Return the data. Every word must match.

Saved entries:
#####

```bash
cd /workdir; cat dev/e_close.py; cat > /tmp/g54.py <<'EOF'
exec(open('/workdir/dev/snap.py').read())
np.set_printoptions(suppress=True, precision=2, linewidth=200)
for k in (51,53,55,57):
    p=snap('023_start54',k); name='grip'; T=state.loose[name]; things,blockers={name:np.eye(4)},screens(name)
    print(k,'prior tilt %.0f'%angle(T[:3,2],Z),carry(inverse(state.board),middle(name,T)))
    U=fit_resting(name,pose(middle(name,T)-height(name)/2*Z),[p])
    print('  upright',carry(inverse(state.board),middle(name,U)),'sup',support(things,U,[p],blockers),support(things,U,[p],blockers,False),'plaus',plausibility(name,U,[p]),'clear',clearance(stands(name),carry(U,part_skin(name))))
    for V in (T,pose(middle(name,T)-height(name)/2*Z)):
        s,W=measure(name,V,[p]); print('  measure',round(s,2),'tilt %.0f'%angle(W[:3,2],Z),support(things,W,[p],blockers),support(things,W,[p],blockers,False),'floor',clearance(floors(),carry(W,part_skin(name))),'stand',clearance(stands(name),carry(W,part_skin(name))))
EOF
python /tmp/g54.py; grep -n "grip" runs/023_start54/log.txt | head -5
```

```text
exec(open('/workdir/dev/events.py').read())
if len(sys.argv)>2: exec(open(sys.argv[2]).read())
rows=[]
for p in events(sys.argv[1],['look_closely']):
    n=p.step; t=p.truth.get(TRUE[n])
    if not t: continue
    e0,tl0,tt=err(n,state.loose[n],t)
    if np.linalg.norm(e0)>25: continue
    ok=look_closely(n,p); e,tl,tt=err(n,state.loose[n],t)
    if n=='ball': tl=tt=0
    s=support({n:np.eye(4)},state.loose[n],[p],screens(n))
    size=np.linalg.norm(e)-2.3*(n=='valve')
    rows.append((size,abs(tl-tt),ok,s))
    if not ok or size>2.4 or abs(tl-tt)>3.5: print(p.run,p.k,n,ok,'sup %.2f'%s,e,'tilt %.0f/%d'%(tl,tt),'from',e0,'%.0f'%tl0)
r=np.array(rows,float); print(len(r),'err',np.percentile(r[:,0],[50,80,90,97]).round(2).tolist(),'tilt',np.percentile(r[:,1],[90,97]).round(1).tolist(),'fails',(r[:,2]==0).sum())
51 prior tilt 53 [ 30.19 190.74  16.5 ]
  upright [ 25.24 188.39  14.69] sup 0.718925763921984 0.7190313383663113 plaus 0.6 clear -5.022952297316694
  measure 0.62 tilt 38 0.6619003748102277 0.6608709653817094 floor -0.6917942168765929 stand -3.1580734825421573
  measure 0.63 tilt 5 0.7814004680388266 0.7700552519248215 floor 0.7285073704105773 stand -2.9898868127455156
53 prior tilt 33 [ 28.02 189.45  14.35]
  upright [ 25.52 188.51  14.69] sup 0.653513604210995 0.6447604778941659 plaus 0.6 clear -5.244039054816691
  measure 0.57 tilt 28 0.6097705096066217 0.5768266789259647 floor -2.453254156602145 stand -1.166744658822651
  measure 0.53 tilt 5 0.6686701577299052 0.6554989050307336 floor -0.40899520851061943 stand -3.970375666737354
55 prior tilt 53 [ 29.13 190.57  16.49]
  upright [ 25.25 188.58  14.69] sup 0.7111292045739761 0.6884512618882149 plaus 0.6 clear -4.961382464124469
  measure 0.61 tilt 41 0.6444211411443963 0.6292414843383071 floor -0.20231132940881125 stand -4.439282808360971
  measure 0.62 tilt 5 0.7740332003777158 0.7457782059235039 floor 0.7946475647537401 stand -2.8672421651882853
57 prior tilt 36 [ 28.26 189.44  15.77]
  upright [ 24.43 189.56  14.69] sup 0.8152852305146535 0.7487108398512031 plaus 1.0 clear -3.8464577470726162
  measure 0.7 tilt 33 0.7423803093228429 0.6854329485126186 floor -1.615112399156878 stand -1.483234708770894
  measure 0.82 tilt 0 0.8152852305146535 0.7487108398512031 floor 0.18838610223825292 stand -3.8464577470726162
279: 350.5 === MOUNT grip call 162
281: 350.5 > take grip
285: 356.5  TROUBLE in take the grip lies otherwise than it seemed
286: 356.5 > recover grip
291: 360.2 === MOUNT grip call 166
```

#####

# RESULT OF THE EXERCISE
```bash
cd /workdir; cat dev/e_close.py; cat > /tmp/g54.py <<'EOF'
exec(open('/workdir/dev/snap.py').read())
np.set_printoptions(suppress=True, precision=2, linewidth=200)
for k in (51,53,55,57):
    p=snap('023_start54',k); name='grip'; T=state.loose[name]; things,blockers={name:np.eye(4)},screens(name)
    print(k,'prior tilt %.0f'%angle(T[:3,2],Z),carry(inverse(state.board),middle(name,T)))
    U=fit_resting(name,pose(middle(name,T)-height(name)/2*Z),[p])
    print('  upright',carry(inverse(state.board),middle(name,U)),'sup',support(things,U,[p],blockers),support(things,U,[p],blockers,False),'plaus',plausibility(name,U,[p]),'clear',clearance(stands(name),carry(U,part_skin(name))))
    for V in (T,pose(middle(name,T)-height(name)/2*Z)):
        s,W=measure(name,V,[p]); print('  measure',round(s,2),'tilt %.0f'%angle(W[:3,2],Z),support(things,W,[p],blockers),support(things,W,[p],blockers,False),'floor',clearance(floors(),carry(W,part_skin(name))),'stand',clearance(stands(name),carry(W,part_skin(name))))
EOF
python /tmp/g54.py; grep -n "grip" runs/023_start54/log.txt | head -5
```

```text
exec(open('/workdir/dev/events.py').read())
if len(sys.argv)>2: exec(open(sys.argv[2]).read())
rows=[]
for p in events(sys.argv[1],['look_closely']):
    n=p.step; t=p.truth.get(TRUE[n])
    if not t: continue
    e0,tl0,tt=err(n,state.loose[n],t)
    if np.linalg.norm(e0)>25: continue
    ok=look_closely(n,p); e,tl,tt=err(n,state.loose[n],t)
    if n=='ball': tl=tt=0
    s=support({n:np.eye(4)},state.loose[n],[p],screens(n))
    size=np.linalg.norm(e)-2.3*(n=='valve')
    rows.append((size,abs(tl-tt),ok,s))
    if not ok or size>2.4 or abs(tl-tt)>3.5: print(p.run,p.k,n,ok,'sup %.2f'%s,e,'tilt %.0f/%d'%(tl,tt),'from',e0,'%.0f'%tl0)
r=np.array(rows,float); print(len(r),'err',np.percentile(r[:,0],[50,80,90,97]).round(2).tolist(),'tilt',np.percentile(r[:,1],[90,97]).round(1).tolist(),'fails',(r[:,2]==0).sum())
51 prior tilt 53 [ 30.19 190.74  16.5 ]
  upright [ 25.24 188.39  14.69] sup 0.718925763921984 0.7190313383663113 plaus 0.6 clear -5.022952297316694
  measure 0.62 tilt 38 0.6619003748102277 0.6608709653817094 floor -0.6917942168765929 stand -3.1580734825421573
  measure 0.63 tilt 5 0.7814004680388266 0.7700552519248215 floor 0.7285073704105773 stand -2.9898868127455156
53 prior tilt 33 [ 28.02 189.45  14.35]
  upright [ 25.52 188.51  14.69] sup 0.653513604210995 0.6447604778941659 plaus 0.6 clear -5.244039054816691
  measure 0.57 tilt 28 0.6097705096066217 0.5768266789259647 floor -2.453254156602145 stand -1.166744658822651
  measure 0.53 tilt 5 0.6686701577299052 0.6554989050307336 floor -0.40899520851061943 stand -3.970375666737354
55 prior tilt 53 [ 29.13 190.57  16.49]
  upright [ 25.25 188.58  14.69] sup 0.7111292045739761 0.6884512618882149 plaus 0.6 clear -4.961382464124469
  measure 0.61 tilt 41 0.6444211411443963 0.6292414843383071 floor -0.20231132940881125 stand -4.439282808360971
  measure 0.62 tilt 5 0.7740332003777158 0.7457782059235039 floor 0.7946475647537401 stand -2.8672421651882853
57 prior tilt 36 [ 28.26 189.44  15.77]
  upright [ 24.43 189.56  14.69] sup 0.8152852305146535 0.7487108398512031 plaus 1.0 clear -3.8464577470726162
  measure 0.7 tilt 33 0.7423803093228429 0.6854329485126186 floor -1.615112399156878 stand -1.483234708770894
  measure 0.82 tilt 0 0.8152852305146535 0.7487108398512031 floor 0.18838610223825292 stand -3.8464577470726162
279: 350.5 === MOUNT grip call 162
281: 350.5 > take grip
285: 356.5  TROUBLE in take the grip lies otherwise than it seemed
286: 356.5 > recover grip
291: 360.2 === MOUNT grip call 166
```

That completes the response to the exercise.